Según explicó su presidente, Enrique Bongers, en diálogo con Radio Up, la crisis se origina en la falta de mercado interno y externo, el alto costo logístico, la carga impositiva nacional y provincial, las tasas de interés elevadas y los plazos de pago extendidos que asfixian a las micropymes y pymes del sector.

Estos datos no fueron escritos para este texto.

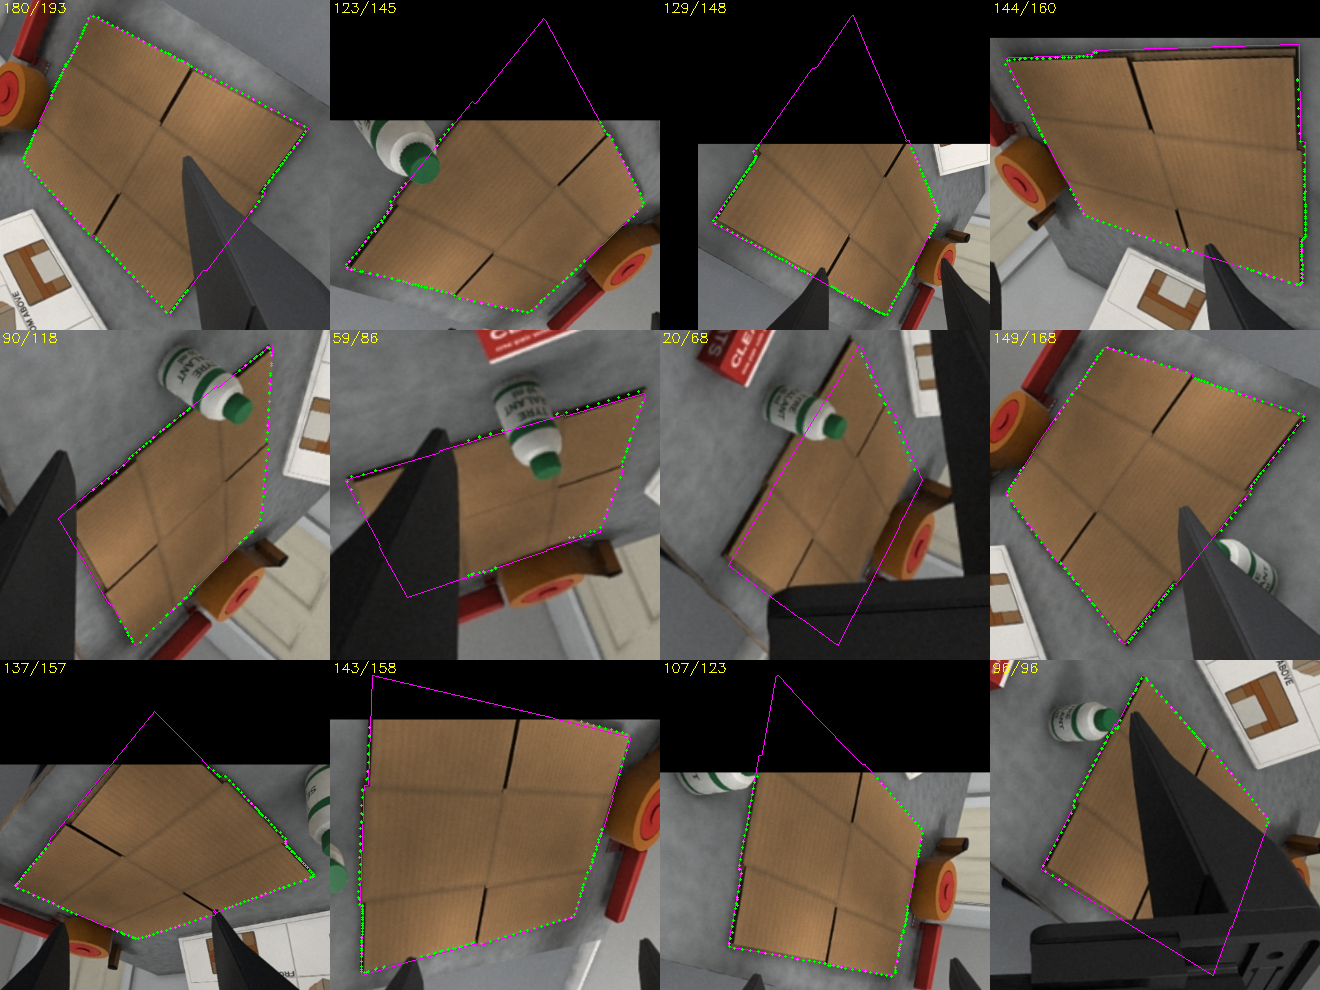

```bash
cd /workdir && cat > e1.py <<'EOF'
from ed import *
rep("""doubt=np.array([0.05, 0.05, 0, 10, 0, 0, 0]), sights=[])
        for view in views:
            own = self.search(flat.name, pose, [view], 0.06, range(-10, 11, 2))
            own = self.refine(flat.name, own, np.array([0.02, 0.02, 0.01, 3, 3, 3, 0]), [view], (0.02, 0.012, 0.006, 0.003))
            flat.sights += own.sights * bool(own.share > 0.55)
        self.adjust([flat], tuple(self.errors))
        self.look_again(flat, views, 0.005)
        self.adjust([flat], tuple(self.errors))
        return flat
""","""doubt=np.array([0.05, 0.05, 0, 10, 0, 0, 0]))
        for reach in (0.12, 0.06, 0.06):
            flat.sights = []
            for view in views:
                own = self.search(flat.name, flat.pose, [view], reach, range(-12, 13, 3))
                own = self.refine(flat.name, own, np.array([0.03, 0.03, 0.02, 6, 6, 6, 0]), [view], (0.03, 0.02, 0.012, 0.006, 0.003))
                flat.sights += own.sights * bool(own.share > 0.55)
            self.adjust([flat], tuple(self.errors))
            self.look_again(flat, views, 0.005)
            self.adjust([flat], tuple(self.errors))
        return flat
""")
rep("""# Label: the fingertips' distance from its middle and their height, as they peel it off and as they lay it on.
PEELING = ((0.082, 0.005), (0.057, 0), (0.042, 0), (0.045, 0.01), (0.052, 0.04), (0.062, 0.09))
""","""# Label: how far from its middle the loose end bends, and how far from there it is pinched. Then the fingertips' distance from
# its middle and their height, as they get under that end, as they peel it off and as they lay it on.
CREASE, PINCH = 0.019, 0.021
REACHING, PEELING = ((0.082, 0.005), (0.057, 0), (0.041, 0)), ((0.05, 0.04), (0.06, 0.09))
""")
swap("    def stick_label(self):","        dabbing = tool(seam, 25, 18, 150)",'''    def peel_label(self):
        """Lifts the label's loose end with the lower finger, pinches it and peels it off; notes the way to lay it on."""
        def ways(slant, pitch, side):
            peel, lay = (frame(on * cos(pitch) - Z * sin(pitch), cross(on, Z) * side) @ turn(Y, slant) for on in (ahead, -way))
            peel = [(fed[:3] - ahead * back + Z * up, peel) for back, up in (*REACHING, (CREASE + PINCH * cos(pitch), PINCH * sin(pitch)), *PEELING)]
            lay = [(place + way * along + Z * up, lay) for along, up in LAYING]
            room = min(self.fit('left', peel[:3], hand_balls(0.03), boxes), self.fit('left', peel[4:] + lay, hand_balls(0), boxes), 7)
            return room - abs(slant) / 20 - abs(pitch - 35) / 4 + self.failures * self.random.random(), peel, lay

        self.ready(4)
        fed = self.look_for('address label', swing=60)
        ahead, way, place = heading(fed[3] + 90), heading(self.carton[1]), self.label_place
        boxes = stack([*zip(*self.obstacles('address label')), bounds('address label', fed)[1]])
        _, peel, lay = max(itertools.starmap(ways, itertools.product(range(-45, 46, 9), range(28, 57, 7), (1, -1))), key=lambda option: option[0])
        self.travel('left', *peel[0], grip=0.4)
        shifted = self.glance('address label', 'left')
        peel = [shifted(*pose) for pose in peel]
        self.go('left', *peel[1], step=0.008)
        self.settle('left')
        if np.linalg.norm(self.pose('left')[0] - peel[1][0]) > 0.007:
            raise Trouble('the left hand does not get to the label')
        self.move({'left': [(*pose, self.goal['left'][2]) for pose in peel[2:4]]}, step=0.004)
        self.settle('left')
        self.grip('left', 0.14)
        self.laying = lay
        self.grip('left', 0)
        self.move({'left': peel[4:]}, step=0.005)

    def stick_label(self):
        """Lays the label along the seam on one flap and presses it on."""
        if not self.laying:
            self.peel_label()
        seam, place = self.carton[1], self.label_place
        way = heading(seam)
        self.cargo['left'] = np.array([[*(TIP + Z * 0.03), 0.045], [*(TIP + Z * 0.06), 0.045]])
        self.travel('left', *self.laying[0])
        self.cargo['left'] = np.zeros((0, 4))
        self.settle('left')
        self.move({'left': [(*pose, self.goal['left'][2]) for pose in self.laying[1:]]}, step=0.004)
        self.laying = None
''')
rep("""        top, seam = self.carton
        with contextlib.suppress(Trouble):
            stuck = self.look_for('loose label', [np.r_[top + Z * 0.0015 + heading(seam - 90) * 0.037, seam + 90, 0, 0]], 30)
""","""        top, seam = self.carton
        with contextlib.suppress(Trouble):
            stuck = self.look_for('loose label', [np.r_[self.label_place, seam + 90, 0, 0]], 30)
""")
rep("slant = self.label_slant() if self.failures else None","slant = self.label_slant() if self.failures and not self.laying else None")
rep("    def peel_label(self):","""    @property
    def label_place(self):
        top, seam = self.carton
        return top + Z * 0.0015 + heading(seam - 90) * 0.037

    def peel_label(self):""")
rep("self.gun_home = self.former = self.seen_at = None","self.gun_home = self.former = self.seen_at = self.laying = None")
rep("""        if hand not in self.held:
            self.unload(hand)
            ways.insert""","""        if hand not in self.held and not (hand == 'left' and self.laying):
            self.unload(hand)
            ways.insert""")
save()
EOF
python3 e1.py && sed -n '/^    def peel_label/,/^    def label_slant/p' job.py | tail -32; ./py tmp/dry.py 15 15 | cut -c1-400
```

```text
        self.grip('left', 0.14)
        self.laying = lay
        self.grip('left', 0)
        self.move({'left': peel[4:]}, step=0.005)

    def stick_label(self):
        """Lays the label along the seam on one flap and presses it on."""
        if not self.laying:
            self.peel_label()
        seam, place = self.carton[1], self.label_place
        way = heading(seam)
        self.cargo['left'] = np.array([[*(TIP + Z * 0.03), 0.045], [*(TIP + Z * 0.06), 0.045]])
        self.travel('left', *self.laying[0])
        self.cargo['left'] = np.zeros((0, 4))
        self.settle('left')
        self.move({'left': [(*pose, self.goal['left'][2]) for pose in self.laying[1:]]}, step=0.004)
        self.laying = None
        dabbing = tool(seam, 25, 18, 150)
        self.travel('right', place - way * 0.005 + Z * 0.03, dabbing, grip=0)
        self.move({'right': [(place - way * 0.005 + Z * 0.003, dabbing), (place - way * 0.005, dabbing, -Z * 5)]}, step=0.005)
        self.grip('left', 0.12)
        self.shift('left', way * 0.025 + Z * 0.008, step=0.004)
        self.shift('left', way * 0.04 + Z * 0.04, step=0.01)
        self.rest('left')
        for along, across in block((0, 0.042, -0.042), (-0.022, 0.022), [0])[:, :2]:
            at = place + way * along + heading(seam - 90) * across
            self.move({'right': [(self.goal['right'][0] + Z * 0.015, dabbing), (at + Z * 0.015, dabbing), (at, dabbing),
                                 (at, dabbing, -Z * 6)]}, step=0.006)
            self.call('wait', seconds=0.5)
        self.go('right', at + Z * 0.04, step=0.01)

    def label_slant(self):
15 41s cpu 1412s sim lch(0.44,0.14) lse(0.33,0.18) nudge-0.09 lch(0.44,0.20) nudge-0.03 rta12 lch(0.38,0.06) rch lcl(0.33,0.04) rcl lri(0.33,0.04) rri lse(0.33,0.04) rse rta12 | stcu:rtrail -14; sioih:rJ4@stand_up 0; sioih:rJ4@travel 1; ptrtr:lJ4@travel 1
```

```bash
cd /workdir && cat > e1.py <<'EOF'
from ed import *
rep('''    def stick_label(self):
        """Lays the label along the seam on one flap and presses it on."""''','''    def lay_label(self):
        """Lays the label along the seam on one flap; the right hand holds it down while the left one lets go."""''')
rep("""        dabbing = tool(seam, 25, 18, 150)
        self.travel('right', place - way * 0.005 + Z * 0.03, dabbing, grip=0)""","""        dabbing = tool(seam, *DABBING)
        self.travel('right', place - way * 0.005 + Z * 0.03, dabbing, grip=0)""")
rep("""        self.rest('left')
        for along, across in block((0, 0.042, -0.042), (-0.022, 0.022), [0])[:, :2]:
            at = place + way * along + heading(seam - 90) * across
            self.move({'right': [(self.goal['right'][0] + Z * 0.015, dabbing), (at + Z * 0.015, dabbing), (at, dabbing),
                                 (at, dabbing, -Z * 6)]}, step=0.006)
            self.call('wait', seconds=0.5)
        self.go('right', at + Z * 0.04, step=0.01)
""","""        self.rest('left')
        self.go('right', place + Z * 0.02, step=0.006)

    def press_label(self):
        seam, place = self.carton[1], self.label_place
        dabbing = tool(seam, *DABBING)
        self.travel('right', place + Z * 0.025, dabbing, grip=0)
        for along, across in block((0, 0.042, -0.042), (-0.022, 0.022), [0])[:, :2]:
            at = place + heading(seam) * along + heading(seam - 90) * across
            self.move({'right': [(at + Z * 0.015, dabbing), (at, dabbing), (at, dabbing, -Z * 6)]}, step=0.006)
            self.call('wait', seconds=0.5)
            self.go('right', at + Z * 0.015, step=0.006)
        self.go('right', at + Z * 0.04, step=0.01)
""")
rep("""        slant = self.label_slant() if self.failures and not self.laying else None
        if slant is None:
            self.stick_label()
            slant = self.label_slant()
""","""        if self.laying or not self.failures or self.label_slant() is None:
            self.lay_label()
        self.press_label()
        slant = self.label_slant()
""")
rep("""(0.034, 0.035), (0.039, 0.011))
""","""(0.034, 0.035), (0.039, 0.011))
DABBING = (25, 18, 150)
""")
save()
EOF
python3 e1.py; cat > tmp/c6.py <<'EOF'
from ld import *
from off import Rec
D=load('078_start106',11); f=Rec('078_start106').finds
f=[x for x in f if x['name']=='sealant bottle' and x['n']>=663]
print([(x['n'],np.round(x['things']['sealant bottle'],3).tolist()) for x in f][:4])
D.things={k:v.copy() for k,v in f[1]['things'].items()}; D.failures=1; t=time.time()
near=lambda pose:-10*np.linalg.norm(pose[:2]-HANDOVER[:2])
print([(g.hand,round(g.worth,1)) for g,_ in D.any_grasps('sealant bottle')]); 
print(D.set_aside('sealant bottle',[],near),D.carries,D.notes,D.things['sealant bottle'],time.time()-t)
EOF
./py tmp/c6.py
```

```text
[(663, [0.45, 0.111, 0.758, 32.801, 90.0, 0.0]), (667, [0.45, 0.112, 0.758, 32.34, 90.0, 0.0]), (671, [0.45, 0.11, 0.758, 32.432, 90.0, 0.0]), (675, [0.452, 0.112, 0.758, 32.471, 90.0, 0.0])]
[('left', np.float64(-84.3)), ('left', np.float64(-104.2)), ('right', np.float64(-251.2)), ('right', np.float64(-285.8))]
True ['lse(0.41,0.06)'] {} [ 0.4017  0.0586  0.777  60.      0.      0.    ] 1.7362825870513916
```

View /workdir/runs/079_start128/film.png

Actualmente, tres aserraderos están paralizados: Uno detuvo su actividad de forma definitiva y está a la venta, otro no recibe pedidos y permanece totalmente parado; el tercero, en 9 de Julio, no logró arrancar la producción este año por el contexto económico.
A esta situación se suman casos recientes como el de Industria Iberia en Montecarlo, que decidió suspender por 30 días su producción, y el de la semana pasada en Peticual. En el caso de Iberia, 12 trabajadores quedaron en incertidumbre laboral.

“Parar” es la última opción para un industrial
Bongers remarcó que la palabra “parar” es casi un tabú para los pequeños industriales: “El industrial siempre trata de sostener la producción y las fuentes laborales. Cuando se toma la decisión de parar 30 días es porque la situación viene crítica hace mucho. Después es más difícil arrancar”.
Explicó que, en el caso de la empresa de Montecarlo, la decisión refleja meses de problemas acumulados y que, para el pequeño aserradero que no posee forestaciones propias, la situación es aún más complicada, ya que debe comprar el rollo, procesarlo y venderlo en un mercado que paga a 60, 90 o hasta 120 días.
En ese contexto, vender con cheques a largo plazo obliga a descontarlos en cooperativas eléctricas para pagar energía, con intereses del 10%, lo que agrava el déficit de liquidez.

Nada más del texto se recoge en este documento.